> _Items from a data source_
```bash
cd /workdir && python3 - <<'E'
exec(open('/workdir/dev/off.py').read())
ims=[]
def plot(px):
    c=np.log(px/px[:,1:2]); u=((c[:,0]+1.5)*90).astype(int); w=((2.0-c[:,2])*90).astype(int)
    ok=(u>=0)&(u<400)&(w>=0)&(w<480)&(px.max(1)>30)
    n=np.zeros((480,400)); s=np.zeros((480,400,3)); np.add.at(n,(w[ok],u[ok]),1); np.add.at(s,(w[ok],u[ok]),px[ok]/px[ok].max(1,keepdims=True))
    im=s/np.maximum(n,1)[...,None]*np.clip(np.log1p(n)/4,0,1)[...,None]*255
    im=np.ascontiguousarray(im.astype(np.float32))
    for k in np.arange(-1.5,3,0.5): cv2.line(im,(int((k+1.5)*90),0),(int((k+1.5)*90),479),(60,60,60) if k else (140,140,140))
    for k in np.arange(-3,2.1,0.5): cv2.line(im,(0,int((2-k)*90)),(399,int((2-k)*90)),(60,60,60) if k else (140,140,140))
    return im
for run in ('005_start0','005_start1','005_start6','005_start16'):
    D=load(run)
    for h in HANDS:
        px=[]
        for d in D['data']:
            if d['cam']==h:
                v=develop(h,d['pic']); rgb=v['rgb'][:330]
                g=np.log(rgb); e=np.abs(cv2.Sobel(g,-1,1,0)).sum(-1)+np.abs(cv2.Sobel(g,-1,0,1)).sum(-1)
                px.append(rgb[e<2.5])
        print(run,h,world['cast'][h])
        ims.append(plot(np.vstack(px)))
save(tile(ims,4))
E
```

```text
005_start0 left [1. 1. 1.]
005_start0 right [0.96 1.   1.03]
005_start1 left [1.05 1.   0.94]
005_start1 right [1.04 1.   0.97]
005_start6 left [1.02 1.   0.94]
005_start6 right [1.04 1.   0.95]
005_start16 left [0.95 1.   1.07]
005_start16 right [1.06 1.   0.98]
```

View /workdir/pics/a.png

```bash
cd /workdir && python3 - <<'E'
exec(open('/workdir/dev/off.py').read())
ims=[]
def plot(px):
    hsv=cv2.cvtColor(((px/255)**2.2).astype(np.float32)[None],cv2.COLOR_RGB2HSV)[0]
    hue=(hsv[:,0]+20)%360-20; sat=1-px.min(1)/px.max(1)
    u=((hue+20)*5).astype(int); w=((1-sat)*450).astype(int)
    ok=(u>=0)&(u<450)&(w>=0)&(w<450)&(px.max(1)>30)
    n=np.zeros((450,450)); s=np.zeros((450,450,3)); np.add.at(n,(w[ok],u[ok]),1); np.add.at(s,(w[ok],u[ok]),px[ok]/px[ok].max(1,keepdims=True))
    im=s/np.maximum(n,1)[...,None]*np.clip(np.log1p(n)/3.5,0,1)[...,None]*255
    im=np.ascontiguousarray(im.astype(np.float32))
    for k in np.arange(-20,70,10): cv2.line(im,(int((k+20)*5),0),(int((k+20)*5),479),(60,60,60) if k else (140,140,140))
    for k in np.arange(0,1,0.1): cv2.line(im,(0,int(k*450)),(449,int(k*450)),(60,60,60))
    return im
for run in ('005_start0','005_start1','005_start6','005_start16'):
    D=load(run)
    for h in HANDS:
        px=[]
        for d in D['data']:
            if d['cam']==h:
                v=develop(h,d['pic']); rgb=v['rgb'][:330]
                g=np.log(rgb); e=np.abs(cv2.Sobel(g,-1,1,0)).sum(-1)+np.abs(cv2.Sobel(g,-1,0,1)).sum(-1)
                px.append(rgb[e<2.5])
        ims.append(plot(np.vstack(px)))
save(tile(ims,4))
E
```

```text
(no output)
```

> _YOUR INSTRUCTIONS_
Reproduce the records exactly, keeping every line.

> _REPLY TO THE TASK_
```bash
cd /workdir && python3 - <<'E'
exec(open('/workdir/dev/off.py').read())
ims=[]
def plot(px):
    c=np.log(px/px[:,1:2]); u=((c[:,0]+1.5)*90).astype(int); w=((2.0-c[:,2])*90).astype(int)
    ok=(u>=0)&(u<400)&(w>=0)&(w<480)&(px.max(1)>30)
    n=np.zeros((480,400)); s=np.zeros((480,400,3)); np.add.at(n,(w[ok],u[ok]),1); np.add.at(s,(w[ok],u[ok]),px[ok]/px[ok].max(1,keepdims=True))
    im=s/np.maximum(n,1)[...,None]*np.clip(np.log1p(n)/4,0,1)[...,None]*255
    im=np.ascontiguousarray(im.astype(np.float32))
    for k in np.arange(-1.5,3,0.5): cv2.line(im,(int((k+1.5)*90),0),(int((k+1.5)*90),479),(60,60,60) if k else (140,140,140))
    for k in np.arange(-3,2.1,0.5): cv2.line(im,(0,int((2-k)*90)),(399,int((2-k)*90)),(60,60,60) if k else (140,140,140))
    return im
for run in ('005_start0','005_start1','005_start6','005_start16'):
    D=load(run)
    for h in HANDS:
        px=[]
        for d in D['data']:
            if d['cam']==h:
                v=develop(h,d['pic']); rgb=v['rgb'][:330]
                g=np.log(rgb); e=np.abs(cv2.Sobel(g,-1,1,0)).sum(-1)+np.abs(cv2.Sobel(g,-1,0,1)).sum(-1)
                px.append(rgb[e<2.5])
        print(run,h,world['cast'][h])
        ims.append(plot(np.vstack(px)))
save(tile(ims,4))
E
```

```text
005_start0 left [1. 1. 1.]
005_start0 right [0.96 1.   1.03]
005_start1 left [1.05 1.   0.94]
005_start1 right [1.04 1.   0.97]
005_start6 left [1.02 1.   0.94]
005_start6 right [1.04 1.   0.95]
005_start16 left [0.95 1.   1.07]
005_start16 right [1.06 1.   0.98]
```

View /workdir/pics/a.png

```bash
cd /workdir && python3 - <<'E'
exec(open('/workdir/dev/off.py').read())
ims=[]
def plot(px):
    hsv=cv2.cvtColor(((px/255)**2.2).astype(np.float32)[None],cv2.COLOR_RGB2HSV)[0]
    hue=(hsv[:,0]+20)%360-20; sat=1-px.min(1)/px.max(1)
    u=((hue+20)*5).astype(int); w=((1-sat)*450).astype(int)
    ok=(u>=0)&(u<450)&(w>=0)&(w<450)&(px.max(1)>30)
    n=np.zeros((450,450)); s=np.zeros((450,450,3)); np.add.at(n,(w[ok],u[ok]),1); np.add.at(s,(w[ok],u[ok]),px[ok]/px[ok].max(1,keepdims=True))
    im=s/np.maximum(n,1)[...,None]*np.clip(np.log1p(n)/3.5,0,1)[...,None]*255
    im=np.ascontiguousarray(im.astype(np.float32))
    for k in np.arange(-20,70,10): cv2.line(im,(int((k+20)*5),0),(int((k+20)*5),479),(60,60,60) if k else (140,140,140))
    for k in np.arange(0,1,0.1): cv2.line(im,(0,int(k*450)),(449,int(k*450)),(60,60,60))
    return im
for run in ('005_start0','005_start1','005_start6','005_start16'):
    D=load(run)
    for h in HANDS:
        px=[]
        for d in D['data']:
            if d['cam']==h:
                v=develop(h,d['pic']); rgb=v['rgb'][:330]
                g=np.log(rgb); e=np.abs(cv2.Sobel(g,-1,1,0)).sum(-1)+np.abs(cv2.Sobel(g,-1,0,1)).sum(-1)
                px.append(rgb[e<2.5])
        ims.append(plot(np.vstack(px)))
save(tile(ims,4))
E
```

```text
(no output)
```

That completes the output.